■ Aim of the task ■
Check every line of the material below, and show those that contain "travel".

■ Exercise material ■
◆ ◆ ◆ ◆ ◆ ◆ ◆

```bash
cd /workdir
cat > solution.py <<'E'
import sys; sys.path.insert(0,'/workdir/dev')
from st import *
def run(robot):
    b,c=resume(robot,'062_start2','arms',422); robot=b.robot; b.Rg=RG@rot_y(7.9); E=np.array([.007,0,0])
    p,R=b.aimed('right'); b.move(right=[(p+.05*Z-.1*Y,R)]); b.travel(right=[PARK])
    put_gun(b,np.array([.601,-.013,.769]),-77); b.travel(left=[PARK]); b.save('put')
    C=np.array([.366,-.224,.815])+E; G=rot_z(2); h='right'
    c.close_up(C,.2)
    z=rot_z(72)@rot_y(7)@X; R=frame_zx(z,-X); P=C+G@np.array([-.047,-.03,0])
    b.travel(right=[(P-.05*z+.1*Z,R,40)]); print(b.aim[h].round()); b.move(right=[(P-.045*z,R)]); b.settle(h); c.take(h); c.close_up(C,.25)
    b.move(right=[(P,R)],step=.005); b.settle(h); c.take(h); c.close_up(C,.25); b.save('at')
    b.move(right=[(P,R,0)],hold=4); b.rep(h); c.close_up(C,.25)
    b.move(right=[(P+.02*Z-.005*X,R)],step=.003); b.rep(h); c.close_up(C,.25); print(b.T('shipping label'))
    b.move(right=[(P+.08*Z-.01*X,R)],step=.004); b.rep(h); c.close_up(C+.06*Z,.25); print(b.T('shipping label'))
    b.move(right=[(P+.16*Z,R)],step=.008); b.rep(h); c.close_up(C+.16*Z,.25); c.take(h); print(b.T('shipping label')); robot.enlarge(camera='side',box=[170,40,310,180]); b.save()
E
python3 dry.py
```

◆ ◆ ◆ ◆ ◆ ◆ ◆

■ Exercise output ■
    p,R=b.aimed('right'); b.move(right=[(p+.05*Z-.1*Y,R)]); b.travel(right=[PARK])
    put_gun(b,np.array([.601,-.013,.769]),-77); b.travel(left=[PARK]); b.save('put')
    b.travel(right=[(P-.05*z+.1*Z,R,40)]); print(b.aim[h].round()); b.move(right=[(P-.045*z,R)]); b.settle(h); c.take(h); c.close_up(C,.25)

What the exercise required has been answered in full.